An integrated approach combining genetic and protein analysis provides comprehensive insights into CAH pathophysiology:

• Sequential methodology:

  • Begin with genetic screening for common mutations using locus-specific PCR

  • Perform MLPA to detect large gene deletions/conversions

  • Use Sanger sequencing to identify point mutations

  • Apply antibody-based techniques to analyze protein consequences

• Sample coordination:

  • Collect paired samples for DNA and protein analysis

  • Establish lymphoblastoid cell lines from patients for extended studies

  • Consider skin fibroblasts for protein expression in patient-derived cells

• Data integration:

  • Correlate mutation location with protein structure and function

  • Use antibodies to confirm predicted protein effects

  • Compare protein expression levels with enzyme activity measurements

  • Relate molecular findings to clinical severity

This integrated approach has been successfully applied in studies where mutations such as micro-conversion mutation IVS2-13A/C>G (found in 70.5% of alleles), large gene deletions and conversions (22.7%), p.R357W (4.5%), and E6 Cluster (2.3%) were identified and correlated with clinical phenotypes in salt-wasting 21-OHD patients . The combined genetic-protein analysis provides a more complete understanding of disease mechanisms than either approach alone.

What novel approaches combine CYP21A2 antibodies with structural biology techniques?

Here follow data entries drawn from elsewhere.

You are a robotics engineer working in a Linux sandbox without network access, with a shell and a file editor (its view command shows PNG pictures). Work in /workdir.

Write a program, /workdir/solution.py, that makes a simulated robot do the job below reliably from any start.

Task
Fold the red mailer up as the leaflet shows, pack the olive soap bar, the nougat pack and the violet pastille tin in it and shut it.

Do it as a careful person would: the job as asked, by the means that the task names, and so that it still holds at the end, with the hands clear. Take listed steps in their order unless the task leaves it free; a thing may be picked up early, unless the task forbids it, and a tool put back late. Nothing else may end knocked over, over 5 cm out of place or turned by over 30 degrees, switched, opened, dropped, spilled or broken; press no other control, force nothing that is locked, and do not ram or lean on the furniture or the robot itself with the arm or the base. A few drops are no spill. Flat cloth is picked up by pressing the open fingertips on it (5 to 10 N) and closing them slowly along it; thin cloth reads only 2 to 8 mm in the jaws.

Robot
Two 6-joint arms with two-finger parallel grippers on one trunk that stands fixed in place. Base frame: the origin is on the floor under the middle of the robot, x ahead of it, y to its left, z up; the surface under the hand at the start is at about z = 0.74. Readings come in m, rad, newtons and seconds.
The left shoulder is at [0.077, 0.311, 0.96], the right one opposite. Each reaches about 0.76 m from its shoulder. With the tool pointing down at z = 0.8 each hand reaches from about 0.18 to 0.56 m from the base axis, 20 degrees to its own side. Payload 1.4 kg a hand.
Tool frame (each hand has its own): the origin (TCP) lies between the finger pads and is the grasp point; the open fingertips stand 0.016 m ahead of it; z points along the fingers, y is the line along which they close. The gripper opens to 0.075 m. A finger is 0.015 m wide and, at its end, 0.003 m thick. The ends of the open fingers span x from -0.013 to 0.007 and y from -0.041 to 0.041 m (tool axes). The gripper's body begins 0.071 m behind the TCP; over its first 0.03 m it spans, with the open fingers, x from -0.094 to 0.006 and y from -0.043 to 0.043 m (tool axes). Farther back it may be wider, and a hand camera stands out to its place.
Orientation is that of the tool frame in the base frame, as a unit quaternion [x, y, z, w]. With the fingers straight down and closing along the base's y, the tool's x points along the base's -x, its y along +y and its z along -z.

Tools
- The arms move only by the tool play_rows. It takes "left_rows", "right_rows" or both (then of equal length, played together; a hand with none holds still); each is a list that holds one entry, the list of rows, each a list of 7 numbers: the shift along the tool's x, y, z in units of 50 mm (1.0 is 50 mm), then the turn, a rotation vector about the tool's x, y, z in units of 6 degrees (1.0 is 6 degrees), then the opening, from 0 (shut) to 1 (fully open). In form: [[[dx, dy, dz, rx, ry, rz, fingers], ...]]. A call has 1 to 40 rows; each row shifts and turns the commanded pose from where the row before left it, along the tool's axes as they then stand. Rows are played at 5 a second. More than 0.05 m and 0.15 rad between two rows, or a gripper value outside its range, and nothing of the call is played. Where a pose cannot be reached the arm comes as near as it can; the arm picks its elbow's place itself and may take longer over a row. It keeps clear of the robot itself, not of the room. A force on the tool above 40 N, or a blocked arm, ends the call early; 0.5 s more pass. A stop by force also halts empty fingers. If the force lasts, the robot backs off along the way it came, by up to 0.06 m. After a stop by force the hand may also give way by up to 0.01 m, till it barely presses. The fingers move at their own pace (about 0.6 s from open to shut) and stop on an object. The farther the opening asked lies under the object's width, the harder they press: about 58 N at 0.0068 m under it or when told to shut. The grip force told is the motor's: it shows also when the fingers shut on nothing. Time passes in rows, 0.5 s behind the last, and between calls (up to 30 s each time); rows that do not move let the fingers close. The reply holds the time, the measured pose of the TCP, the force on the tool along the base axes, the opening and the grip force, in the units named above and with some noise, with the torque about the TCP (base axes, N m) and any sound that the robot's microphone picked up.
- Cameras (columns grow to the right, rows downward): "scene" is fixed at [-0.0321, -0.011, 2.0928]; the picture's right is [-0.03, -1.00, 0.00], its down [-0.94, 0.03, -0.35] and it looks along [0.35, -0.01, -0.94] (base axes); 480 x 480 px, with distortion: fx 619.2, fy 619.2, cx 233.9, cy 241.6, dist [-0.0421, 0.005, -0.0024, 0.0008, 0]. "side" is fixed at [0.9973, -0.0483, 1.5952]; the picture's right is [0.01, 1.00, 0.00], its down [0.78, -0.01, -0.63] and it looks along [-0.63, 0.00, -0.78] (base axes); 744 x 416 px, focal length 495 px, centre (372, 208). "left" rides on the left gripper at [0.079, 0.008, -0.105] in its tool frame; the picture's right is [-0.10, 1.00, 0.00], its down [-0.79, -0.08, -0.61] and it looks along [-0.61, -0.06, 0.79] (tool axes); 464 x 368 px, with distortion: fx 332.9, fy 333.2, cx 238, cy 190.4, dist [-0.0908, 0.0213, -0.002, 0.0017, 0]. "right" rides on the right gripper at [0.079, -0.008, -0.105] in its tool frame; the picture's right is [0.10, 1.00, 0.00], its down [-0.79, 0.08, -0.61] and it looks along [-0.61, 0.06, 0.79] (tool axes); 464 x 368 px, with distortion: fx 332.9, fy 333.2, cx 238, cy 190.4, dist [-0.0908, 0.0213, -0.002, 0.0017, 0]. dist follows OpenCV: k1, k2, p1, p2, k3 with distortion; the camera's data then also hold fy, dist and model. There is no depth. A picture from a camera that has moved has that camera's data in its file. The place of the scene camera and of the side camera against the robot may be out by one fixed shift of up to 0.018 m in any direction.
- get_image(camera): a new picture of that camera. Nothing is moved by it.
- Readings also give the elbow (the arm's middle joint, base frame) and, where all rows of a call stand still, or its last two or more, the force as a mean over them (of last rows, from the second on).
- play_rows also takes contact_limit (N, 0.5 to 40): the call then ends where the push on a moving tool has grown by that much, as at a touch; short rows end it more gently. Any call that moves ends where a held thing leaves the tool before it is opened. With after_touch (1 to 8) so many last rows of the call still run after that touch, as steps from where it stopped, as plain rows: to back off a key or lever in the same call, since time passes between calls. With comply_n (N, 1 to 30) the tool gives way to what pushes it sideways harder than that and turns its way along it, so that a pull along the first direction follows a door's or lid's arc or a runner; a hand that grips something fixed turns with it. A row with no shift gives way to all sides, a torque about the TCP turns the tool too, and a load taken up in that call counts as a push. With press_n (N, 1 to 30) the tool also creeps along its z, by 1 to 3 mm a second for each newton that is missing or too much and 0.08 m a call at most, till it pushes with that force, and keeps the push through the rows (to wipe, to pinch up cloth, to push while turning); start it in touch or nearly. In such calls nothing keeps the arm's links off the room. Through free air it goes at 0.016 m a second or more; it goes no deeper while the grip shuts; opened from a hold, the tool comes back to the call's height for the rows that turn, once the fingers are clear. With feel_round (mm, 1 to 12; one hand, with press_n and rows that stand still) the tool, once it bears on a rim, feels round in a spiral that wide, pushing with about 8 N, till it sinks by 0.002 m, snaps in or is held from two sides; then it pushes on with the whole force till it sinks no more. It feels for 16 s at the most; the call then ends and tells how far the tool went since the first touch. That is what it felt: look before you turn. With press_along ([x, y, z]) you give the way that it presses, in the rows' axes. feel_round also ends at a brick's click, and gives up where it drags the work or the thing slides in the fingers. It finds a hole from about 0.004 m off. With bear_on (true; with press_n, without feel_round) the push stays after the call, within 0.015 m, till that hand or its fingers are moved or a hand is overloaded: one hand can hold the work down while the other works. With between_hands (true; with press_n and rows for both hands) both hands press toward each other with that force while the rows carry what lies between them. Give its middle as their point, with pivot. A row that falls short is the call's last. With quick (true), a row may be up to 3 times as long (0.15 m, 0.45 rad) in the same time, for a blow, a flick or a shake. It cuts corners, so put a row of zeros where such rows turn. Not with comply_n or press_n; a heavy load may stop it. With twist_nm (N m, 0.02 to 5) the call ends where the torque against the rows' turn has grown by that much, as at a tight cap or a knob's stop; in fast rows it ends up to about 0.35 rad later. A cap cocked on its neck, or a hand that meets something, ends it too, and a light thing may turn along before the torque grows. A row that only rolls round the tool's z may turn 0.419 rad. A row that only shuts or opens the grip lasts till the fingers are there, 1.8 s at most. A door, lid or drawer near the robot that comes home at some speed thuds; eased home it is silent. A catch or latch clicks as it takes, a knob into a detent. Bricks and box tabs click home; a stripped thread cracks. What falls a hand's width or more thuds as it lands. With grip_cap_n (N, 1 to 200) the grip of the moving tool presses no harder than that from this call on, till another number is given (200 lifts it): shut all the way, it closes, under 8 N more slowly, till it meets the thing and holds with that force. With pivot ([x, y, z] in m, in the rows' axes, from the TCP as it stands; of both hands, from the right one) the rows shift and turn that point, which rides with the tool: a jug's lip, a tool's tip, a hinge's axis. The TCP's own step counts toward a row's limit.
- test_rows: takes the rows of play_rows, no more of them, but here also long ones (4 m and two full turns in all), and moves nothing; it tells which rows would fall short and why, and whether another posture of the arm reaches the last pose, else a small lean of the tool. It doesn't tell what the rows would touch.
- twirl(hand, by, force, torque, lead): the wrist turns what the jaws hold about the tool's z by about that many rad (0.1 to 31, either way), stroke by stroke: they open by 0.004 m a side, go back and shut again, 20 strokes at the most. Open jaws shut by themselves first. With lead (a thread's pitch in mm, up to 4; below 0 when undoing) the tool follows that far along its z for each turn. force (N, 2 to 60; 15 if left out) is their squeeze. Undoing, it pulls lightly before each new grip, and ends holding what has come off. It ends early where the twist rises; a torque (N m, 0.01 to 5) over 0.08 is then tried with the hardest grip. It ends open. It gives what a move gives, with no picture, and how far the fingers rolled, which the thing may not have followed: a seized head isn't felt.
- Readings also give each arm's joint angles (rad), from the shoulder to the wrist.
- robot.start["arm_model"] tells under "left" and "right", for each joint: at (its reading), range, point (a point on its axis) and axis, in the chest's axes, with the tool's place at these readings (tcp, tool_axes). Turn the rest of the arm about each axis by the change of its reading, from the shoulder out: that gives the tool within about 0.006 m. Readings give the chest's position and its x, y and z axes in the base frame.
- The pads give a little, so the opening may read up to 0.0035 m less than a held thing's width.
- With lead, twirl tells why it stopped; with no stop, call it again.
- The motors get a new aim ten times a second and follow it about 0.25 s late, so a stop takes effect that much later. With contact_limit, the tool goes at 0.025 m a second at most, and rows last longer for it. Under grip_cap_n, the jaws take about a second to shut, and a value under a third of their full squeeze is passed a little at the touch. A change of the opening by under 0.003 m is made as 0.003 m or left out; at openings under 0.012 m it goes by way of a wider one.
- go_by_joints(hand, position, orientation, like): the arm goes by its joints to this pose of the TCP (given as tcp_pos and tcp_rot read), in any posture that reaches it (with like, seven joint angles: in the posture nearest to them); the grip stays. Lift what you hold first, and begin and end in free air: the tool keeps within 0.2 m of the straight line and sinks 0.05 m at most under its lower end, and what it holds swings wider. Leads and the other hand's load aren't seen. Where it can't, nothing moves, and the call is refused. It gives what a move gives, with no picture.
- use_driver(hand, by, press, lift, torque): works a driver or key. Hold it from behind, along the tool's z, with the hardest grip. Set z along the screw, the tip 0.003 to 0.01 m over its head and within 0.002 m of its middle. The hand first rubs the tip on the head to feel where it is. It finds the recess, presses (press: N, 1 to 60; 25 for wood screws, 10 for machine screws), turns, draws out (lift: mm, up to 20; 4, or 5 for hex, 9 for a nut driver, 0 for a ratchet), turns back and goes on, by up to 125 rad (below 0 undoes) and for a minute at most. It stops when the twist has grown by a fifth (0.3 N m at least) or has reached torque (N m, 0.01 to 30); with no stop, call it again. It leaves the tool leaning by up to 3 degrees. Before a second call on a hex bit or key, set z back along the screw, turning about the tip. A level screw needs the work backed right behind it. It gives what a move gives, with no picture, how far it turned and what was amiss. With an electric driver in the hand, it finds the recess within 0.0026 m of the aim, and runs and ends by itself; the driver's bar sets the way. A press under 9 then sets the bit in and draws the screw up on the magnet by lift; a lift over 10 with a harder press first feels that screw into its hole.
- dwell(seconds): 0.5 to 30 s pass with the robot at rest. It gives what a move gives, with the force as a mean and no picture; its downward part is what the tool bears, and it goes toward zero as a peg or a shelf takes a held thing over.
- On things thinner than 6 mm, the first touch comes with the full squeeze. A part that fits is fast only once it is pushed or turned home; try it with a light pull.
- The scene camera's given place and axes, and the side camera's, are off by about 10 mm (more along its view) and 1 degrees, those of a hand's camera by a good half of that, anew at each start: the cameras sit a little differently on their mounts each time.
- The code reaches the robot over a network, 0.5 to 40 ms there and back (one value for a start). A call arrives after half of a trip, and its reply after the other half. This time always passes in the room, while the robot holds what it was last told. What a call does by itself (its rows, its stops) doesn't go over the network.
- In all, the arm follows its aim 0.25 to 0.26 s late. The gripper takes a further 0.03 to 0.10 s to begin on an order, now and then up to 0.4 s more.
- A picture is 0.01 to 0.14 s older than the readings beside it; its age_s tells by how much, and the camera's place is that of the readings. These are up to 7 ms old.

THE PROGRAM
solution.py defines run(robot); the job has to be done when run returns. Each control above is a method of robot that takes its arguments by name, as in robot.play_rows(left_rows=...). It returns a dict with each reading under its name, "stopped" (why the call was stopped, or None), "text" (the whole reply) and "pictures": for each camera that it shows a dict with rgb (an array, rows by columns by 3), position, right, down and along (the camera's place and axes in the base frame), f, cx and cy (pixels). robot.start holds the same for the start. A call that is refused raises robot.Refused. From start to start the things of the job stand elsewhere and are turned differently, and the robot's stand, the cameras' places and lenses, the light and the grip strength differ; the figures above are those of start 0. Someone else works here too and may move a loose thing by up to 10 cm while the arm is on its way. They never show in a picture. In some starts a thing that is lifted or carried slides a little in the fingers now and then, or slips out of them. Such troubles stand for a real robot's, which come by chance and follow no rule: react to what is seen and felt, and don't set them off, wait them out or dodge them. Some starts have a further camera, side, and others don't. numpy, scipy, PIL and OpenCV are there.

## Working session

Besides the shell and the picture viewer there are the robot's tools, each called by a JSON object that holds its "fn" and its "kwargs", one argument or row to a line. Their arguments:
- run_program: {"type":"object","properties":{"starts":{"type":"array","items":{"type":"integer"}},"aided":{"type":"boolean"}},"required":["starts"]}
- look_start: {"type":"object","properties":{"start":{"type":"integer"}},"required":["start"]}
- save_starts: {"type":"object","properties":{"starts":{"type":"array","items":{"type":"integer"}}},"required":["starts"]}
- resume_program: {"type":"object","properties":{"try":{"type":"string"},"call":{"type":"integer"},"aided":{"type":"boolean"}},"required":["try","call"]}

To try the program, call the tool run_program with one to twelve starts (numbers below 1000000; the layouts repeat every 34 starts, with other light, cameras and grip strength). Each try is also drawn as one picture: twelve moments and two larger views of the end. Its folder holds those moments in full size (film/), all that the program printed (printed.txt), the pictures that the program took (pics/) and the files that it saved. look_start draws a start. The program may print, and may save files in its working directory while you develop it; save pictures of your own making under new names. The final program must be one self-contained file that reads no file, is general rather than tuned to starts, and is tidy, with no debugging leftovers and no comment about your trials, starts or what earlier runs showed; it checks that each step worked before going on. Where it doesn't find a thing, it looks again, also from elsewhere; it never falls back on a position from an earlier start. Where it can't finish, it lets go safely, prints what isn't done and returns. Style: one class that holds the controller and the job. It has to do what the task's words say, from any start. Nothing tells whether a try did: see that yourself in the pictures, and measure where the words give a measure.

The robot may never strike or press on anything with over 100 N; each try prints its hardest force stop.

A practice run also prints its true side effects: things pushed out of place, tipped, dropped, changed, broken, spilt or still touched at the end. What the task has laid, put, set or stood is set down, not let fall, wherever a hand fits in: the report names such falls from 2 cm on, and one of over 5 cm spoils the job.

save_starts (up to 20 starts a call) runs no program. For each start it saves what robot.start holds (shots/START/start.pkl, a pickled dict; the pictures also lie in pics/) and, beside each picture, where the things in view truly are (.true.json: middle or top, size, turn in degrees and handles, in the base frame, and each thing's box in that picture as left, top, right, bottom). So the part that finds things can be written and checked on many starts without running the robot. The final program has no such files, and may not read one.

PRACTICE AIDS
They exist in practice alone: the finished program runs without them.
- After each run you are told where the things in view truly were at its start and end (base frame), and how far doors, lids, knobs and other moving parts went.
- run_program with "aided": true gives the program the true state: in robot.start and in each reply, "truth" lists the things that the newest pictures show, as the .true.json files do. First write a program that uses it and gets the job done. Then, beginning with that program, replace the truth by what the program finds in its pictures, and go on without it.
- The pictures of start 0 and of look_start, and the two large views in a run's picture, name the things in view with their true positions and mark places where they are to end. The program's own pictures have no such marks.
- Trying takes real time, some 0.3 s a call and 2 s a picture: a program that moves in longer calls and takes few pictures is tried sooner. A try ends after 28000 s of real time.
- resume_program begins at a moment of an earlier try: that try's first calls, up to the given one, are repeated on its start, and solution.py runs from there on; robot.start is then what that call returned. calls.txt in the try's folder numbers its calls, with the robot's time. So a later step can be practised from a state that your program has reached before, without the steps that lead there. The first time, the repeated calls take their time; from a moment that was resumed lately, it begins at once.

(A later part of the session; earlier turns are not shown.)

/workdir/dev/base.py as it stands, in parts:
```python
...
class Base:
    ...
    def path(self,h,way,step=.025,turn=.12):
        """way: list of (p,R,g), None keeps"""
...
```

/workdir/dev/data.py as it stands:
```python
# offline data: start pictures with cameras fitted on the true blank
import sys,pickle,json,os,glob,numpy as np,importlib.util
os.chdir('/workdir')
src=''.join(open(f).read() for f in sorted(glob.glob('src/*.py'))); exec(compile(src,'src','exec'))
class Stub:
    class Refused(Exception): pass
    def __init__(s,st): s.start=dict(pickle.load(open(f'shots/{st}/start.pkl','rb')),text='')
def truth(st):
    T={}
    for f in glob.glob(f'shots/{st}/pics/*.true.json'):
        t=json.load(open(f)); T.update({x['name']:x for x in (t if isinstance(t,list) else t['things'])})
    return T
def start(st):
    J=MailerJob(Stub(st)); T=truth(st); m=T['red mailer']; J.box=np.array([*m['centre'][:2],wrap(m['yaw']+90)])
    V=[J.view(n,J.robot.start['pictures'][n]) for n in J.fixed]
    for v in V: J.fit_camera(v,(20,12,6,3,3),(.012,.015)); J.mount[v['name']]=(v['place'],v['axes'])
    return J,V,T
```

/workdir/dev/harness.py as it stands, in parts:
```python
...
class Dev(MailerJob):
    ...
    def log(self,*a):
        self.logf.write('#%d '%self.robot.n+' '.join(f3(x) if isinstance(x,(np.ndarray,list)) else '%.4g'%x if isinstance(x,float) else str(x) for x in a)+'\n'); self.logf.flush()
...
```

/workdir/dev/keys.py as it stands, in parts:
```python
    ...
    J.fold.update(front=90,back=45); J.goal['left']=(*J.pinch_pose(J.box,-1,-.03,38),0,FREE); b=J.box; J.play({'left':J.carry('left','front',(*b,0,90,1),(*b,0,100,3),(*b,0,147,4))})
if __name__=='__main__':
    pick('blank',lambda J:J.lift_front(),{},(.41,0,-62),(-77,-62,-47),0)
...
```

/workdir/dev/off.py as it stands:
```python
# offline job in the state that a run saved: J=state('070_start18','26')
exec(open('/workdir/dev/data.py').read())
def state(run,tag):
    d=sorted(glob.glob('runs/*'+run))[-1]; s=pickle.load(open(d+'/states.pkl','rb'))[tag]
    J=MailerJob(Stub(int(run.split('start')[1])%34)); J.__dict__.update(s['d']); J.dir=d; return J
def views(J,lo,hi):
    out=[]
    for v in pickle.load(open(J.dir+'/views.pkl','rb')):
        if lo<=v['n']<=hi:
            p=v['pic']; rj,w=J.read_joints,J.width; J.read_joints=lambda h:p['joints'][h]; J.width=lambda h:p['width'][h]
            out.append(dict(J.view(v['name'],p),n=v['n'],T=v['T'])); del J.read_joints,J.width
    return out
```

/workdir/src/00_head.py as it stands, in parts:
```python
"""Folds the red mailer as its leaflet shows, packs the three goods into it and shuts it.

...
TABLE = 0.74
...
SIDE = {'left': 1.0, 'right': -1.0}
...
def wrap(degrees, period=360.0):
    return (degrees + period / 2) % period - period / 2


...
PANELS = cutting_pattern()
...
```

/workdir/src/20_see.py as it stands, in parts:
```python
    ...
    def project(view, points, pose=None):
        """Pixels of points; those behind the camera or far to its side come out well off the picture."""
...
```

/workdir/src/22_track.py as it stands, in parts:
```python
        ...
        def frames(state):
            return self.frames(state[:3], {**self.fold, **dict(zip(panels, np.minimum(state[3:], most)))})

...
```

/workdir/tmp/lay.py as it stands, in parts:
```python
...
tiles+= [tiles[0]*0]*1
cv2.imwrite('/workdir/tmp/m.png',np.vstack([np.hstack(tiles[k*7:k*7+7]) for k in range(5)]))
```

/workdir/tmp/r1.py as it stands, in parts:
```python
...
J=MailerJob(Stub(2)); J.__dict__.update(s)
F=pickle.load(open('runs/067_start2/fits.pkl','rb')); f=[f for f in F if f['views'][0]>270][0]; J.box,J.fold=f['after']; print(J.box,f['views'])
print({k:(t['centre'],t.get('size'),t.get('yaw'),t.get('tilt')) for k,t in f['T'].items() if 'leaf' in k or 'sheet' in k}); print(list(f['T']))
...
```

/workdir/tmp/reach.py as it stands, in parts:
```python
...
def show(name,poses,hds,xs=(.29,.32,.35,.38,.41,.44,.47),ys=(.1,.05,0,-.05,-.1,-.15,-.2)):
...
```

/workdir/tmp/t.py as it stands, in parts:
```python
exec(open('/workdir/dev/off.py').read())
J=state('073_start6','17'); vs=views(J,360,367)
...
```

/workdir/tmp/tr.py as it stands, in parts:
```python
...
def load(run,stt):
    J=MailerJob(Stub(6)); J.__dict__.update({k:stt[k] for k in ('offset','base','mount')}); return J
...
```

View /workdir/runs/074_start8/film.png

Advanced research integrating antibody-based methods with structural biology offers new insights into CYP21A2 function:

• Epitope mapping and structural correlation:

  • Use deletion mutants or peptide arrays with CYP21A2 antibodies

  • Map antibody binding sites onto the crystallized human CYP21A2 structure

  • Correlate antigenic regions with functional domains

• Conformational antibodies:

  • Develop antibodies that recognize specific conformational states

  • Use these to study protein dynamics during catalytic cycle

  • Apply in studies of how mutations affect protein folding

• Proximity labeling:

  • Combine antibodies with proximity labeling techniques (BioID, APEX)

  • Identify proteins in the CYP21A2 microenvironment

  • Map the spatial organization of steroidogenic enzyme complexes

• Cryo-EM applications:

  • Use antibodies as fiducial markers for cryo-EM studies

  • Study CYP21A2 in complex with electron transfer partners

  • Visualize structural changes in disease-causing mutations

These approaches leverage the recently crystallized human CYP21A2 structure to provide deeper insights into how mutations affect enzyme function . For example, functional analyses complemented with in silico prediction of mutation pathogenicity based on this structure have helped understand how specific residues contribute to enzyme activity and substrate binding.